Investment Chart Kondratiev Wave

Investment Chart Kondratiev Wave

Tuesday, 3 July 2012

Barron’s lead article: [China a] Fallen star

The most important arguments for their doom & gloom:

1. The brut state debt if well consolidated is not 50% but 150% of GDP (but then you own all infrastructure, subsidiary loans for banks etc). 150% is already a lot, but it is rising fast.

2. The banks are weak with much more bad debt than you think [PV: that is an old problem: banks in China had always way too much debts of weak state loss making companies, but the last two decades these bad debts have become way smaller as part of their balance sheet and the capital of the banks has grown impressively, so banks are now healthier than in the past (but that health will vanish when growth in China falls too much for too long).

When the Yuan remains weak for longer the banks can be troubled with a liquidity problem when foreigners/ rich Chinese no longer al their Money want to keep in Yuans, because their very strong belief in a strong Yuan (upward only) becomes unbelievable [PV: this can become a problem, but banks are still very profitable in China (53% of all profits in China)

The chart above from WSJ shows the sudden rise of the preference for dollars instead of Yuans.].

3. The demography is weak. After 2015 the cohort 15-24-year will become small. There are 120 boys against 100 girls and that will trigger criminality and frustration.

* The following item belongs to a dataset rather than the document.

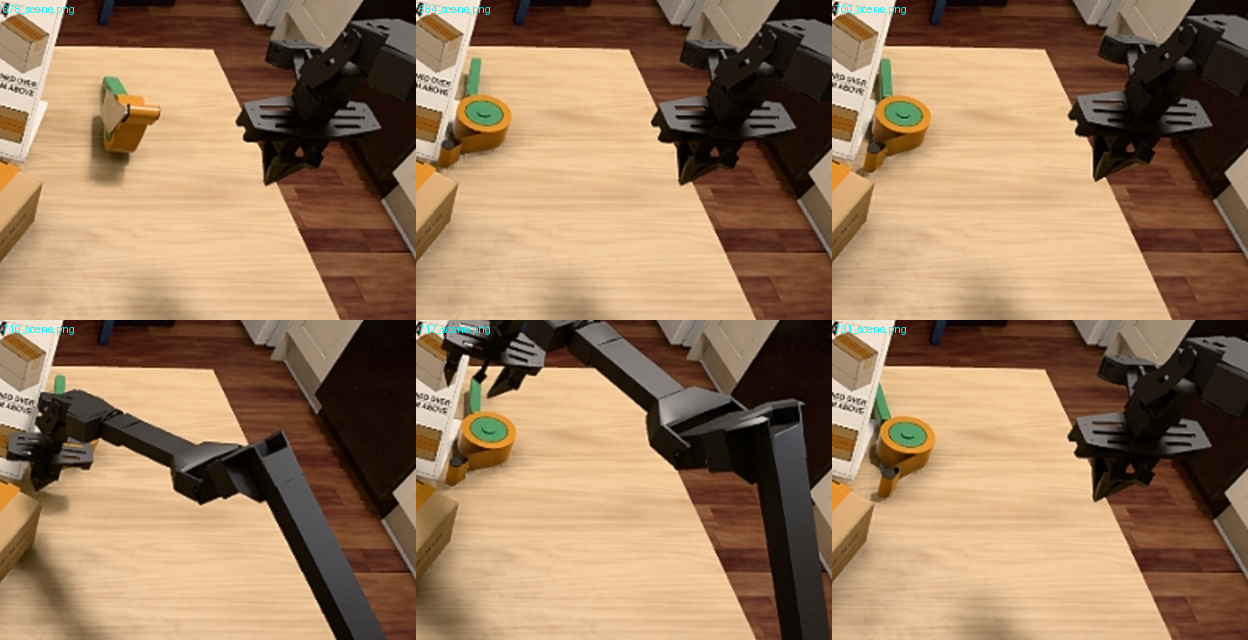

4. Investments as % of GDP are way too big, much bigger than Japan/ Singapore/Korea at the comparable point of development. In a command economy this capital will not be used effectively. Just like the high growth numbers of the Sovjet Union in the fifties and sixties this will lead to too low true growth of consumption.

5. There is too much income inequality. Corrupt leaders will get too much rewards and that will go wrong at some point. When Xi Jin Ping doesn’t end this soon (somewhat more), China will become a chaos. The elimination of Bo Xilai is a sign Xi will attack corruption.

All in all the slowing of growth in China is quite clear according to me. For the time being growth can be manipulated to c. 7.5% with infrastructure investments and more credits to non state companies (so squeezed in 2011).

Over some years (2018-2020?) growth will be a problem because more infrastructure investments are no longer helping enough (multiplier is declining). Investments going back as % of GDP was a big problem in Japan after 1990, but because China is still much poorer than Japan in 1990 and human capital is rising strongly with better education etc economic growth can be 6% on average afterwards (not bad for a country with a non growing population) .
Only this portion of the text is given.